Veronica starts to ask the question.
"Veronica, what's the question?" Dr. Laura interrupts again. Finally Dr. Laura
cuts her off. "When you pick a guy like that, this is what happens. You've got
a problem. I don't think there is an easy solution." End of discussion.
Thus we see how Dr. Laura's first principle in theory -- "kids come first" --
runs aground on her first principle of action -- "blame the caller whenever
possible." In her rush to judge the evil sinner woman, Dr. Laura forgets all
about the innocent young daughter who needs her help.
A guy named Charlie calls the show and says his girlfriend of six months is
pregnant. He says it was a mistake, and he isn't sure it would be a good idea
to marry her. Dr. Laura says he must. They go back and forth over the issue,
and she finally hangs up on him. After the next call she comes back to the
subject:
"Making a mistake is different from doing something wrong," she says. "A
mistake is unintentional. Doing something wrong is intentional. Then, when it
doesn't work out, we call it a mistake." So far, so good -- invigorating tough
love from the radio jock doc! But then she adds: "All over the world for
thousands of years people have had arranged marriages in which they built
strong loving relationships because it was their personal decision to do so."

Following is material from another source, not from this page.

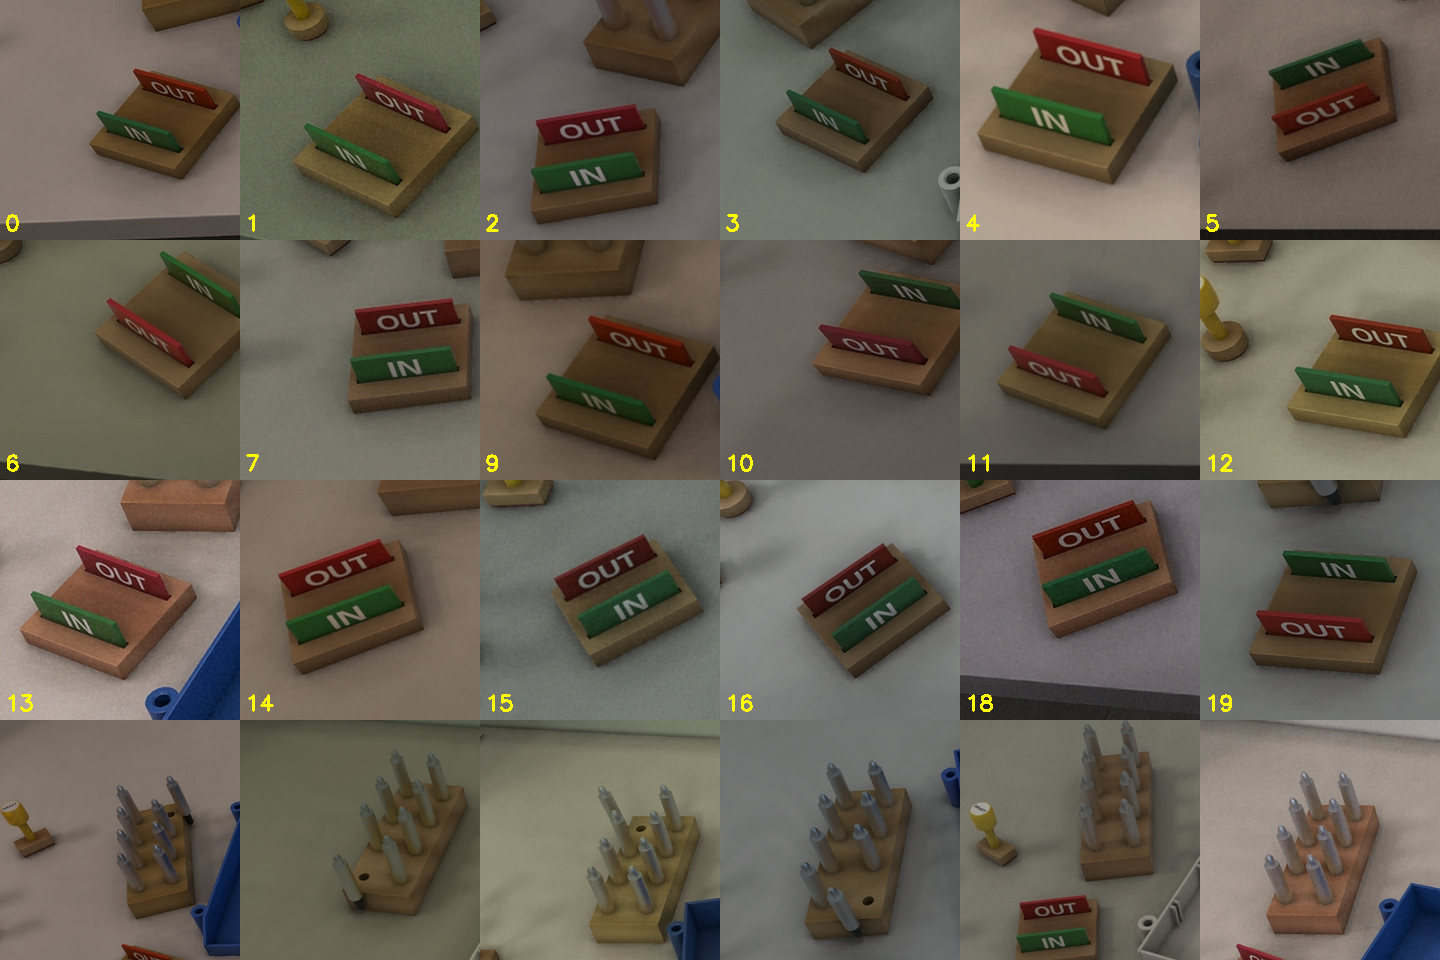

Hey, doc, people had slaves for thousands of years too -- must we
emulate them? Just because it's better to have two parents than one doesn't
mean that a hellish marriage beats none at all. But it's this ayatollah streak
that her followers like. There are no shades of gray. And the whip feels so
good when it stings.
"I want to doubly thank you for your moral stances," Dustin tells her. He and
his wife are worried about whether they should leave their kids with alcoholic
relatives. You might think a simple no would suffice, but Dr. Laura is not in
the mood for answers. "You needed me for that?" she asks. "You needed me for
that?" Then she hangs up on him.
"I am my beautiful little girl's daddy," says Steve, waving the verbal shield
in front of him. Steve has an abusive wife who has pulled his hair out of his
head. He's getting a divorce, and he thinks his daughter is better off without
him in the home, because his wife doesn't fly off the handle when he's not
around.
"That's crap! Self-serving garbage!" Dr. Laura says. She keeps interrupting
him, so he never quite gets his question out, and then she hangs up on him.
My 12-year-old daughter, who has been listening to the Dr. Laura show with me,
finds her as appalling as I do. "First she says, `Don't tell me about the
story, just ask the question.' She's rushing them," my daughter observes. "But
then she says, `I can't answer the question, I don't know enough about it.'"
At this point, I realize that I have exposed my daughter to the same bad Dr.
Laura influence that Dr. Laura has gone out of the way to avoid exposing her
own son to.
I've made a big mistake. No, I mean, I've done wrong. I'd better call Dr.
Laura and take my lumps. I know just how to begin: "Hi, Dr. Laura, I'm the
father of my daughter, and I have sinned."